Venue
Oriel Wrecsam
Location
Wales

I lie awake at night and listen to the birds sing.

In a world accustomed to irony and subversion, it is refreshing to encounter the work of Steffan Jones Hughes in this engaging solo show.

Through intaglio and screen prints, delicate sculptures, and an enormous number of drawings, he explores the fragile nature of identity and belonging.

There are strong elements of narrative running through the work. Birds, simple houses and chapels, people close to the artist, himself, and a few animals are reiterated in individual pared down narrative situations. They appear to be fragments or snapshots of a larger story, but do not follow a sequence.

The exhibition is well orchestrated, with the different elements playing a greater or lesser part, providing rhythm, scale and colour. This is an interesting thought as there is a very little actual colour in the work. Some of the sculpture, tiny pencil drawings on birds eggs, needs to be closely observed whilst the bold screen prints can be read from across the gallery. The most intimate works are the drypoint intaglio prints, including the tender image of a girl holding a lamb.

The major role in the exhibition is taken by the drawings, which nearly cover the largest wall of the gallery. These are drawn in black with a large brush on pages taken from the Guardian Guide and nailed directly to the wall in a grid structure. The various motifs acquire a poetic quality throughout the obsessive and individual redrawing, very far from the age of mechanical reproduction. The effect is that of a collection of film stills or an oversized story board. However, the story is never told, space is left for the viewer to engage with the work or remain on the outside looking in.
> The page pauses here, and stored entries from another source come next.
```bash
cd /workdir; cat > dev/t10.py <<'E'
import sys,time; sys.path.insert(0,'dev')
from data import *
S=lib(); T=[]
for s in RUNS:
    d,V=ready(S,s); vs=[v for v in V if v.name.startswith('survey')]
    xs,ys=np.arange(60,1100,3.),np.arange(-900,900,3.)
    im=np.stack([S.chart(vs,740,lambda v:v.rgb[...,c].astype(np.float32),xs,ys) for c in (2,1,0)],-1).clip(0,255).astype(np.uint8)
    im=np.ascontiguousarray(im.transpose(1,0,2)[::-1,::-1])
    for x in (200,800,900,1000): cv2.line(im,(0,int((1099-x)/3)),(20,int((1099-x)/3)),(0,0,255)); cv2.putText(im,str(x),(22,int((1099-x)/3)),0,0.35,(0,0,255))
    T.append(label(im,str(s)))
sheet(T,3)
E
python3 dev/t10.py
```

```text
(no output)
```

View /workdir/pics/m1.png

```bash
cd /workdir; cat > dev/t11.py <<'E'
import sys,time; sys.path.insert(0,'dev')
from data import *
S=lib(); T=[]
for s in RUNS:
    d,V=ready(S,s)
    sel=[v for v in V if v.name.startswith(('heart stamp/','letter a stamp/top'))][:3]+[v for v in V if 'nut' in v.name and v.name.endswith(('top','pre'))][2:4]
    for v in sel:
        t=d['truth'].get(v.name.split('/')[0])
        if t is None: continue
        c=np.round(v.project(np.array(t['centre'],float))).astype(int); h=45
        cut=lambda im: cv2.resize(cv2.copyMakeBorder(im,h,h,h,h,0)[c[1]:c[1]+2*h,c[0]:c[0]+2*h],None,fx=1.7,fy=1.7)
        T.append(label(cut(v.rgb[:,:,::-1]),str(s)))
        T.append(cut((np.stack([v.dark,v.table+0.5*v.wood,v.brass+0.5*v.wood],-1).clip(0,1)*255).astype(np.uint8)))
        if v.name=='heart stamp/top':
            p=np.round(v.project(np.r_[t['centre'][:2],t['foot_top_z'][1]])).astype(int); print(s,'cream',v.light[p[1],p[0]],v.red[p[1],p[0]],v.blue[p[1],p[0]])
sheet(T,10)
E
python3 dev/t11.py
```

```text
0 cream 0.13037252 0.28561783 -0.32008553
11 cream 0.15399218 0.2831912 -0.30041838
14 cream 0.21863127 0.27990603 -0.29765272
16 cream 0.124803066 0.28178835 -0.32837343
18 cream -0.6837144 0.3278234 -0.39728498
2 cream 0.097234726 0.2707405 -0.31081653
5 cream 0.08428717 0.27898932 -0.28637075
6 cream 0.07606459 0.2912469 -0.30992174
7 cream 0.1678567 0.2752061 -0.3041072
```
It reminded me of a deeply personal fairytale. This sounds like illustrations from a children’s book and yet it is not. The very scale of the work and with the enormous number of drawings and method of presentation, transform it into a constructed object, a sculpture in its own right; albeit a very ephemeral one. Within it can be found fragments of the artist’s life and of those around him, and the questions he is asking himself.

But these are the questions that everyone asks and this is where the strength of the work lies; for in fairytales are found some of the oldest and most profound questions.